Yup, I set one up :)
 
How little is "little vet experience" - how many hours do you have?
What do you want to do with your DVM?


So, here's the thing. There's probably some story out there of someone who applied to vet school and was admitted without a LOR from a vet. But that being said, I think it's pretty reasonable to say that you need to have a letter from a veterinarian. You need someone who is in the profession to be able to vouch for you as someone who can contribute something to it. Applications to veterinary school are essentially you trying to sell yourself to programs as a great candidate - as someone who is going to contribute positively to the field of veterinary medicine as a whole.

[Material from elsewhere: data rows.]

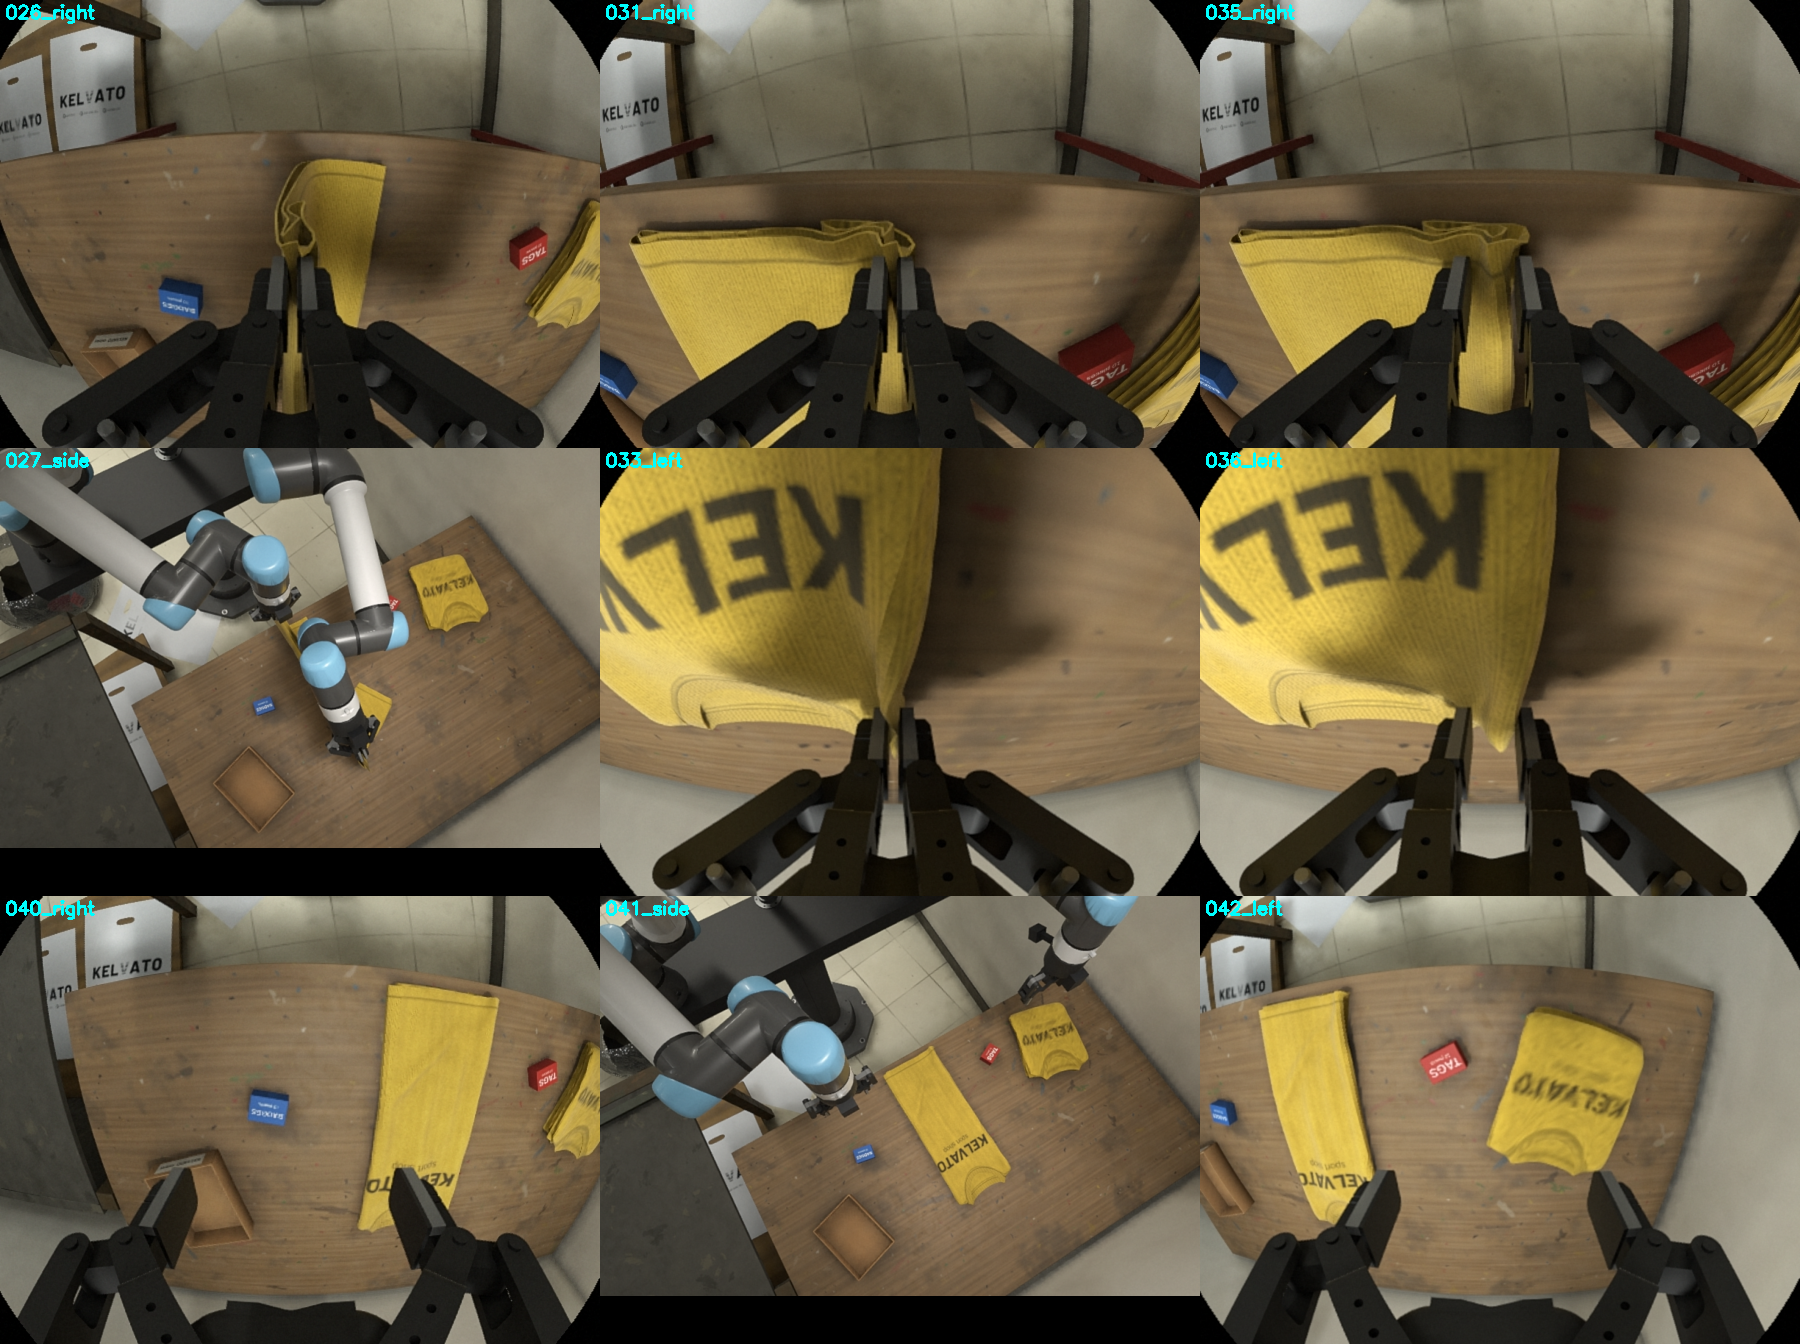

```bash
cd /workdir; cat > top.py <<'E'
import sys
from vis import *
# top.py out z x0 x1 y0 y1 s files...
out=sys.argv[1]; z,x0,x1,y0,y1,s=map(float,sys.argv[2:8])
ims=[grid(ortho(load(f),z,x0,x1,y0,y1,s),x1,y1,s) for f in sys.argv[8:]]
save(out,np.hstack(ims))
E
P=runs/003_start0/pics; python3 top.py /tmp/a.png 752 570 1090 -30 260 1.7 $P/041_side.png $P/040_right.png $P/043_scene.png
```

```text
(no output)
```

If no one currently in the field is going to support your assertions, how do you think that looks to the committees reviewing applications?

It either looks like you haven't involved yourself in the field enough to make those connections - and therefore are unlikely to have the knowledge of the field to make an enormous financial and time commitment to its study - or like you aren't a strong enough candidate to have support from people who have gone through the process and working in vet med now. If you were on an admissions committee and reviewing applications, and had one with 3 letters of rec but none of them coming from veterinarians, how much weight would you put on those letters saying that this person has what it takes to be successful during and beyond vet school, compared to an applicant with 1 or more vets?
That makes sense, thank you! I worked as a vet assistant part time for a semester in college and got around ~160 hours, but I'm not sure if that vet will write me a letter of rec since I didn't work there for a long time. I'm struggling to find places to get veterinary experience at now too.
 
Did you have a veterinarian LOR or no?
It looks like mackdelraye already addressed this comprehensively, but yes I did have a vet LOR. The vet was aware of my hours situation as well of course of COVID, so I think it was a unique situation to this year. I will say, even for the schools that did not require a vet LOR, I would have felt very unconfident applying without one, as with my nontrad background, I think having a vet vouching for me was a bare minimum to say, yes, I believe this student despite her lack of many hours still has the right perspectives and experiences for her to be ready for vet school.